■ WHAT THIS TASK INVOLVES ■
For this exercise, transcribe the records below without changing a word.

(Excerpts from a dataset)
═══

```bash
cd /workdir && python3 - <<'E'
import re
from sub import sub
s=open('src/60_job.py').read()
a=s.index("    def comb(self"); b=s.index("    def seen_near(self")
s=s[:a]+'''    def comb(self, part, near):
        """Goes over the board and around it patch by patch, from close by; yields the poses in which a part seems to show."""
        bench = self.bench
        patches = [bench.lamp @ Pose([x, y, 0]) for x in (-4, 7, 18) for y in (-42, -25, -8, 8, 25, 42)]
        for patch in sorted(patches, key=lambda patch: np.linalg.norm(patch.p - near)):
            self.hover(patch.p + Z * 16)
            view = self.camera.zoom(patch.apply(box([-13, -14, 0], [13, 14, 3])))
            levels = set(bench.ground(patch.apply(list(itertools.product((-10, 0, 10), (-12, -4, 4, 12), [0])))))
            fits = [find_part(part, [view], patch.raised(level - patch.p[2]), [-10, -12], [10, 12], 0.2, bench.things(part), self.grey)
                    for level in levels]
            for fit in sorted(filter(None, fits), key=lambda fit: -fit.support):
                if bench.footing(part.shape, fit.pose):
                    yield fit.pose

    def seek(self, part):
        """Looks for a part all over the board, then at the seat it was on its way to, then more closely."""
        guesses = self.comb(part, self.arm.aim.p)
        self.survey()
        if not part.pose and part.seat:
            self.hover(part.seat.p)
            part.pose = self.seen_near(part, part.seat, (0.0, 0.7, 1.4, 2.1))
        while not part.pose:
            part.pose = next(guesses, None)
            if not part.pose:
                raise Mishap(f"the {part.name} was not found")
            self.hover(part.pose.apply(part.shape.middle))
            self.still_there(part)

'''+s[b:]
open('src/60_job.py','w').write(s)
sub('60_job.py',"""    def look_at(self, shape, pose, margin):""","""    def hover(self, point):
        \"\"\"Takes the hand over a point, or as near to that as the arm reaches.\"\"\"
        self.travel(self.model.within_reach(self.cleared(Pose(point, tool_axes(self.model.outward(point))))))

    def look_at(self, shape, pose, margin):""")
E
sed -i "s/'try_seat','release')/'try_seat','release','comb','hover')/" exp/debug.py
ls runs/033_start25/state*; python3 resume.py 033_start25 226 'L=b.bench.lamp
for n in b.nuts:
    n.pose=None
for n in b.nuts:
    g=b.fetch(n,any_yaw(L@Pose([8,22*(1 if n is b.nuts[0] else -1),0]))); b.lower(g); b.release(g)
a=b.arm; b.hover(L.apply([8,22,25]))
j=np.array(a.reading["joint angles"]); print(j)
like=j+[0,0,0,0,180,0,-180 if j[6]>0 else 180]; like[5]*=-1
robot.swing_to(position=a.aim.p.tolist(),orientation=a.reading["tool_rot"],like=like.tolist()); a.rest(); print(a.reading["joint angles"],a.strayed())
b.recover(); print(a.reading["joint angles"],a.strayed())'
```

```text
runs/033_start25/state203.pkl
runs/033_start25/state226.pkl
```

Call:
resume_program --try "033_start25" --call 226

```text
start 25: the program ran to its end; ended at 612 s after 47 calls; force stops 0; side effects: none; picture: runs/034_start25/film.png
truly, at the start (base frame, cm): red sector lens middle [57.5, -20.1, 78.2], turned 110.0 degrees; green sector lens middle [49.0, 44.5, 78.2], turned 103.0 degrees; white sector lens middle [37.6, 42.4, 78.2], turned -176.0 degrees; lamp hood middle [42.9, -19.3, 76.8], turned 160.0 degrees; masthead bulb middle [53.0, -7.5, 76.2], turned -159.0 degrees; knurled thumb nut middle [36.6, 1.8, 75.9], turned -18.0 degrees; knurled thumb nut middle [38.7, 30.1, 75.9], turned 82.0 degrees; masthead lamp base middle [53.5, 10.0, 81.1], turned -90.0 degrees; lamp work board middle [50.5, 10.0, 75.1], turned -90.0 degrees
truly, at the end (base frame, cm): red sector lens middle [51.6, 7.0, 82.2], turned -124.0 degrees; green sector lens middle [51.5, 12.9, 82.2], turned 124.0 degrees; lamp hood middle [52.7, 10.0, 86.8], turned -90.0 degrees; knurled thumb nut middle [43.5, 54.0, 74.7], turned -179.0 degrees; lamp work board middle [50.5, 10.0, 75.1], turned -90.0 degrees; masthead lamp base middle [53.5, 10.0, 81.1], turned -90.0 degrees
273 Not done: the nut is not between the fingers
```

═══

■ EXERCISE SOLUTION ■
```bash
cd /workdir && python3 - <<'E'
import re
from sub import sub
s=open('src/60_job.py').read()
a=s.index("    def comb(self"); b=s.index("    def seen_near(self")
s=s[:a]+'''    def comb(self, part, near):
        """Goes over the board and around it patch by patch, from close by; yields the poses in which a part seems to show."""
        bench = self.bench
        patches = [bench.lamp @ Pose([x, y, 0]) for x in (-4, 7, 18) for y in (-42, -25, -8, 8, 25, 42)]
        for patch in sorted(patches, key=lambda patch: np.linalg.norm(patch.p - near)):
            self.hover(patch.p + Z * 16)
            view = self.camera.zoom(patch.apply(box([-13, -14, 0], [13, 14, 3])))
            levels = set(bench.ground(patch.apply(list(itertools.product((-10, 0, 10), (-12, -4, 4, 12), [0])))))
            fits = [find_part(part, [view], patch.raised(level - patch.p[2]), [-10, -12], [10, 12], 0.2, bench.things(part), self.grey)
                    for level in levels]
            for fit in sorted(filter(None, fits), key=lambda fit: -fit.support):
                if bench.footing(part.shape, fit.pose):
                    yield fit.pose

    def seek(self, part):
        """Looks for a part all over the board, then at the seat it was on its way to, then more closely."""
        guesses = self.comb(part, self.arm.aim.p)
        self.survey()
        if not part.pose and part.seat:
            self.hover(part.seat.p)
            part.pose = self.seen_near(part, part.seat, (0.0, 0.7, 1.4, 2.1))
        while not part.pose:
            part.pose = next(guesses, None)
            if not part.pose:
                raise Mishap(f"the {part.name} was not found")
            self.hover(part.pose.apply(part.shape.middle))
            self.still_there(part)

'''+s[b:]
open('src/60_job.py','w').write(s)
sub('60_job.py',"""    def look_at(self, shape, pose, margin):""","""    def hover(self, point):
        \"\"\"Takes the hand over a point, or as near to that as the arm reaches.\"\"\"
        self.travel(self.model.within_reach(self.cleared(Pose(point, tool_axes(self.model.outward(point))))))

    def look_at(self, shape, pose, margin):""")
E
sed -i "s/'try_seat','release')/'try_seat','release','comb','hover')/" exp/debug.py
ls runs/033_start25/state*; python3 resume.py 033_start25 226 'L=b.bench.lamp
for n in b.nuts:
    n.pose=None
for n in b.nuts:
    g=b.fetch(n,any_yaw(L@Pose([8,22*(1 if n is b.nuts[0] else -1),0]))); b.lower(g); b.release(g)
a=b.arm; b.hover(L.apply([8,22,25]))
j=np.array(a.reading["joint angles"]); print(j)
like=j+[0,0,0,0,180,0,-180 if j[6]>0 else 180]; like[5]*=-1
robot.swing_to(position=a.aim.p.tolist(),orientation=a.reading["tool_rot"],like=like.tolist()); a.rest(); print(a.reading["joint angles"],a.strayed())
b.recover(); print(a.reading["joint angles"],a.strayed())'
```

```text
runs/033_start25/state203.pkl
runs/033_start25/state226.pkl
```

Call:
resume_program --try "033_start25" --call 226

```text
start 25: the program ran to its end; ended at 612 s after 47 calls; force stops 0; side effects: none; picture: runs/034_start25/film.png
truly, at the start (base frame, cm): red sector lens middle [57.5, -20.1, 78.2], turned 110.0 degrees; green sector lens middle [49.0, 44.5, 78.2], turned 103.0 degrees; white sector lens middle [37.6, 42.4, 78.2], turned -176.0 degrees; lamp hood middle [42.9, -19.3, 76.8], turned 160.0 degrees; masthead bulb middle [53.0, -7.5, 76.2], turned -159.0 degrees; knurled thumb nut middle [36.6, 1.8, 75.9], turned -18.0 degrees; knurled thumb nut middle [38.7, 30.1, 75.9], turned 82.0 degrees; masthead lamp base middle [53.5, 10.0, 81.1], turned -90.0 degrees; lamp work board middle [50.5, 10.0, 75.1], turned -90.0 degrees
truly, at the end (base frame, cm): red sector lens middle [51.6, 7.0, 82.2], turned -124.0 degrees; green sector lens middle [51.5, 12.9, 82.2], turned 124.0 degrees; lamp hood middle [52.7, 10.0, 86.8], turned -90.0 degrees; knurled thumb nut middle [43.5, 54.0, 74.7], turned -179.0 degrees; lamp work board middle [50.5, 10.0, 75.1], turned -90.0 degrees; masthead lamp base middle [53.5, 10.0, 81.1], turned -90.0 degrees
273 Not done: the nut is not between the fingers
```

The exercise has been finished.